Lower production hurts Quadra

Second quarter production was lower than expected for Vancouver-based copper miner Quadra Mining (QUA-T), and the company’s shares fell as a result.

Results from its Robinson Mine and Carlota Mine missed the company’s own guidance and as a result guidance for 2009 had to be revised downwards.

“Both of our operations have encountered some challenges this past quarter and while disappointing, they are not altogether atypical,” Paul Blythe, Quadra’s president and chief executive said in a statement.

Total production for the quarter came in at 29.7 million lbs of copper and 18,031 oz. of gold, and Quadra says production for year will be down by roughly 7%.

The bulk of second quarter production came from the Robinson Mine in Ely Nevada.

Robinson produced 22.9 million lbs of copper and 18,031 oz. of gold. Numbers that were off of the company’s expectations due to concerns over the stability of a pit wall.

Those concerns raised by the Mine Safety and Health Administration (MSHA), the Federal enforcement agency responsible for safety and health in US mines, and as a result Quadra couldn’t access the hypogene ore it uses to blend with supergene ore from the another pit. The combination of the two ores has given the company more consistent production and improved metallurgical performance in the past.

Quadra says it has come to an agreement with MSHA where by it will make changes to the pit design and increases to the monitoring and fence protection.

It says mining at the hypogene pit will start up again in the third quarter but production guidance for copper has been reduced slightly with the mine now expected to produce approximately 130 million lbs of copper. Gold production guidance, however, remains unchanged at 100,000 oz. for the year.

Over at its Carlota Mine in Globe-Miami, Arizona, production came in at 6.8 million lbs of copper for the second quarter – again missing its own targets.

Another pit wall issue was to blame. Additional work was required on a pit wall above the Pinto Creek Diversion and that delayed access to higher grade ore. It expects to have access to the higher grade ore in the third and fourth quarter.

In addition leaching rates were also lower than planned as irrigation rates were 20% lower than anticipated because of the segregation of fines during the stacking procedures.

The situation means a shortfall of 1 million tonnes of higher grade ore for the leach pad.

Quadra says it has revised ore stacking procedures and is adding equipment to try and improve flow rates through the upper leach pad surface.

“Percolation challenges due to the segregation of fines are not unusual and can be resolved by developing different stacking procedures. The lower solution flow rates will increase leach times proportionally. On the positive side, evaluation work to date on material that has been leached continues to confirm that the recoveries used in the feasibility study are appropriate and should be achieved,” Blythe said.
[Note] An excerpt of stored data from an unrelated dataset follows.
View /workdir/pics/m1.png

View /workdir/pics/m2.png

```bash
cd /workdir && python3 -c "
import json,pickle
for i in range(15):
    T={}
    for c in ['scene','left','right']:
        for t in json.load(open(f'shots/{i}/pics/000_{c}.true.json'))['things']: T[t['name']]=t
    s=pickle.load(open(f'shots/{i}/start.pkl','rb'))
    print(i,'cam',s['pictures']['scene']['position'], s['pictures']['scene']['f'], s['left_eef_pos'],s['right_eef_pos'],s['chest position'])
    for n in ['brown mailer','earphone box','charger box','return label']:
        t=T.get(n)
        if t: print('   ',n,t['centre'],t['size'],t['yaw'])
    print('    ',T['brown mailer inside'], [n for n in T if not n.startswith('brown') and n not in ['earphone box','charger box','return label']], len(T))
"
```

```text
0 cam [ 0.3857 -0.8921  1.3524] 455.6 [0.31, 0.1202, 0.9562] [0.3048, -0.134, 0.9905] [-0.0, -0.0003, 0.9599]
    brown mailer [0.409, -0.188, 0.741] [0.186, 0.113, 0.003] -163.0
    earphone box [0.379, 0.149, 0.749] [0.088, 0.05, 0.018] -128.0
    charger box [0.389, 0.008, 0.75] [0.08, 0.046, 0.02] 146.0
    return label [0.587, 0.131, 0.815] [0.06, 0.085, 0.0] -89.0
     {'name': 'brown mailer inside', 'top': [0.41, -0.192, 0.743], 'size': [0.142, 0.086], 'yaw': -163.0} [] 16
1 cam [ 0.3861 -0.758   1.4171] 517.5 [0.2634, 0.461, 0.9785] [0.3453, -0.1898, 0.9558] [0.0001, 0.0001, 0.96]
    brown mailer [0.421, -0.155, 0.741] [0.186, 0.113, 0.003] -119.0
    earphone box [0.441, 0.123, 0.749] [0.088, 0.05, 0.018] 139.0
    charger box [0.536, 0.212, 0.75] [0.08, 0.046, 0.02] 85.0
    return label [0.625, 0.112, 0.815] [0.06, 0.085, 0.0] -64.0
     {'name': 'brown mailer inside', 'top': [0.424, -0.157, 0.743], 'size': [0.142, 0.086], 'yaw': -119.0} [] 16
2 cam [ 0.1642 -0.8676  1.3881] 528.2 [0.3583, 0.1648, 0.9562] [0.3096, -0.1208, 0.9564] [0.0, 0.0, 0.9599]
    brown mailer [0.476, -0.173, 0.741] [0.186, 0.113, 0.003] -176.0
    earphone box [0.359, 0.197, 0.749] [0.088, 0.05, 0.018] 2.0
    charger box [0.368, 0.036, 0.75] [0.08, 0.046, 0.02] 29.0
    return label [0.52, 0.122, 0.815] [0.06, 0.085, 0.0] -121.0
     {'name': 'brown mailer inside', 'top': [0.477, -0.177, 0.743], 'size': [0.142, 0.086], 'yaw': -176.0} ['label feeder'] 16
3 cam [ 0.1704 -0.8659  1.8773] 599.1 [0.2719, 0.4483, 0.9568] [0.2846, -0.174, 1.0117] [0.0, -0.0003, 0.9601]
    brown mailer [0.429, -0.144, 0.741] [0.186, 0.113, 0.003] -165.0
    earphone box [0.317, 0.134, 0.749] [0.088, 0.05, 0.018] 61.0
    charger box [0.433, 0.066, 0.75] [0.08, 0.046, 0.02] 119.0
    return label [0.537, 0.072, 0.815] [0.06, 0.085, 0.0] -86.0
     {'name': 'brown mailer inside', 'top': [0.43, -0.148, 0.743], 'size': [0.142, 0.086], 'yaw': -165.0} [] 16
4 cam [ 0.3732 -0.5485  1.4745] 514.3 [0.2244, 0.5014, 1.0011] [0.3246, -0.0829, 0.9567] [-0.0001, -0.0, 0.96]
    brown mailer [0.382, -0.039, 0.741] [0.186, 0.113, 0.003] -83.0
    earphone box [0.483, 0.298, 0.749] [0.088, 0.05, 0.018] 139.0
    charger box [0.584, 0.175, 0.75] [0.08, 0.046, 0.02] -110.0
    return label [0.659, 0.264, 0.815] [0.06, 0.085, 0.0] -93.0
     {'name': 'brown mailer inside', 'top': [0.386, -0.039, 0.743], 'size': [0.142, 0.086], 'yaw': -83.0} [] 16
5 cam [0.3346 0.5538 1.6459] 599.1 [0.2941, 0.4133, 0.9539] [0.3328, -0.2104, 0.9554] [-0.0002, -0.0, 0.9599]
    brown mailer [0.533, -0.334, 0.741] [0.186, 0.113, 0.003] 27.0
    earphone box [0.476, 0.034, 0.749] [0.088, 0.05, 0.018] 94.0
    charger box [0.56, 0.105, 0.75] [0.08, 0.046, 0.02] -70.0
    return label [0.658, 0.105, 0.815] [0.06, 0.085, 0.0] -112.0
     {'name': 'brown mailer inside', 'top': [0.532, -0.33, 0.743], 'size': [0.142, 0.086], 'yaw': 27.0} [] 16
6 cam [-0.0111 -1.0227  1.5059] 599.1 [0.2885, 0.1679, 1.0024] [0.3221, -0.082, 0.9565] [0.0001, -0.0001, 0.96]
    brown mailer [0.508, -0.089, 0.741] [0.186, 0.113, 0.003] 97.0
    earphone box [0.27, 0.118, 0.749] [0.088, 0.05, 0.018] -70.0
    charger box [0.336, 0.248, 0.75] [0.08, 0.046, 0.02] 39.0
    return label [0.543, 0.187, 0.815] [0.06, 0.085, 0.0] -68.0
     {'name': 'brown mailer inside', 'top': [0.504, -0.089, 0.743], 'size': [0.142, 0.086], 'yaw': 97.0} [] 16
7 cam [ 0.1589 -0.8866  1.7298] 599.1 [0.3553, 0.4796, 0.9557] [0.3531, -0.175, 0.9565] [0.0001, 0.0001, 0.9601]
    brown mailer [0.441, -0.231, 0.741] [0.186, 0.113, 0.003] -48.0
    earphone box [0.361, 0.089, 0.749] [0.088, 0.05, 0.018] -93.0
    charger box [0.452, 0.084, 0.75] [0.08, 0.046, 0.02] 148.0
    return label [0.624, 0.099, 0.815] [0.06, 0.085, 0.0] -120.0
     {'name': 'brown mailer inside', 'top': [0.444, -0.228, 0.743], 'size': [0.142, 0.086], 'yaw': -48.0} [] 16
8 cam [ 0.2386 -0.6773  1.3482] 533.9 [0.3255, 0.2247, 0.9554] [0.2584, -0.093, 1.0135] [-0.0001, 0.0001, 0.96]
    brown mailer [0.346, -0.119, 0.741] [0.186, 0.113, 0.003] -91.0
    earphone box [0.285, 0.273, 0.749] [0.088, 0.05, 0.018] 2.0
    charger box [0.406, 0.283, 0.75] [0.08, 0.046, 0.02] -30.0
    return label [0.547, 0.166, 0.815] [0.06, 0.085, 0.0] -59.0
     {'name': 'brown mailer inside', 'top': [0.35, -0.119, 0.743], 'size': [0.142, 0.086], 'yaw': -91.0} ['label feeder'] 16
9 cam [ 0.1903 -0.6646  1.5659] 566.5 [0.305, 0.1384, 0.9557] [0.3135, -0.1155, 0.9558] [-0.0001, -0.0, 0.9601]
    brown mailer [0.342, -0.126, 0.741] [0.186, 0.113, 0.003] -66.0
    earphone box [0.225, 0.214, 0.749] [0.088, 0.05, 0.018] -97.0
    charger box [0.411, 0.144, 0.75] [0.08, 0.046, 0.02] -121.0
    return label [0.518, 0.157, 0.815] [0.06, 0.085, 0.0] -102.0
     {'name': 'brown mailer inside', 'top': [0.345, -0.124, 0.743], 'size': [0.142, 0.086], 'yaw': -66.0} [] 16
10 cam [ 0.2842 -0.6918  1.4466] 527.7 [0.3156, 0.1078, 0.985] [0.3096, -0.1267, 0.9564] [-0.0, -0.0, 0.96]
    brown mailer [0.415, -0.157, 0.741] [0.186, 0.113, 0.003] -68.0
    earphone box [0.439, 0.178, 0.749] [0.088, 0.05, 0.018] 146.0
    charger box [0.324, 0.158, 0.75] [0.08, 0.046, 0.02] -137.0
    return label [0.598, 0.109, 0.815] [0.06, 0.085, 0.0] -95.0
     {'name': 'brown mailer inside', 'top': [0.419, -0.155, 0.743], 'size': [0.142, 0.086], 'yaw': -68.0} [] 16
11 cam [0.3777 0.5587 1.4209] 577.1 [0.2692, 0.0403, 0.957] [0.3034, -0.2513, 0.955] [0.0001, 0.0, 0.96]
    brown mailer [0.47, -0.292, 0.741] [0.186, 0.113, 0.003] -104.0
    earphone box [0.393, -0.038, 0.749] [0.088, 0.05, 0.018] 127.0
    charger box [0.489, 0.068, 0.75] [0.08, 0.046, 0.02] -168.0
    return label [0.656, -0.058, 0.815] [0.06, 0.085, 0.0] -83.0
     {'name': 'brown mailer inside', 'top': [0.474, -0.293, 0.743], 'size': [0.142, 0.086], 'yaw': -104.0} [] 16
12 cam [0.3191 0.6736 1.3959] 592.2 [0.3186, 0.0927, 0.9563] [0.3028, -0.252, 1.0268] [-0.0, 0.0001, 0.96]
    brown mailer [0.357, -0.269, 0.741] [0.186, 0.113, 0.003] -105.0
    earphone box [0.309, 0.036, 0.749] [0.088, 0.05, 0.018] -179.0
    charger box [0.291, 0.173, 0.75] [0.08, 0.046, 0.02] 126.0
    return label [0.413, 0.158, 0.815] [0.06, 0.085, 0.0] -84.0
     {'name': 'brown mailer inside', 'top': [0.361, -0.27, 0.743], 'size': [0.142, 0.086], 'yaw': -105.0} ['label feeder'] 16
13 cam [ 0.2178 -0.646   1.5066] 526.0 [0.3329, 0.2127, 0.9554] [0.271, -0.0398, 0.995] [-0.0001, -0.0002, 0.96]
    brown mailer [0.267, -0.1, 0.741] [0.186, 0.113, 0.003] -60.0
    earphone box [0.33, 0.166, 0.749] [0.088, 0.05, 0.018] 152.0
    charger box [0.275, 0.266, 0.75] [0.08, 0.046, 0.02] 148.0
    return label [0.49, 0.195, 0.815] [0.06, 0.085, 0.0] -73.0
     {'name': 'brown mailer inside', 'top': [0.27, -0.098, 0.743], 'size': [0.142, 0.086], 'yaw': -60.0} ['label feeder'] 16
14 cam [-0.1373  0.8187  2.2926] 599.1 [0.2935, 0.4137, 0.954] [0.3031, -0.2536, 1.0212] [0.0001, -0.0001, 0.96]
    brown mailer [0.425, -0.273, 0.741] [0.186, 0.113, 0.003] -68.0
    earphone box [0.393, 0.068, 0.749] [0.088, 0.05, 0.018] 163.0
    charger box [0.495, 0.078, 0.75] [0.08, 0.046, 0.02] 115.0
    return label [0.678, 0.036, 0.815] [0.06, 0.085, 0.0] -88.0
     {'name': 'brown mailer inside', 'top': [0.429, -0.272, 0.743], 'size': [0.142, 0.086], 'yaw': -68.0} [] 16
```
At the company’s third copper project, Franke in Chile’s Region II, the news was somewhat better, although not unmarred by difficulties.

Production at the mine was delayed by pond construction issues and a structural design issue with the primary crusher feed system. But

Quadra reports that mining has begun and the first cathode production is expected in by the third quarter.

Quadra says second quarter financial results will be announced on August 13th.

In Toronto on July 13, the day the news was released, Quadra shares fell 7% or 56¢ to $7.45 on 1.6 million shares traded.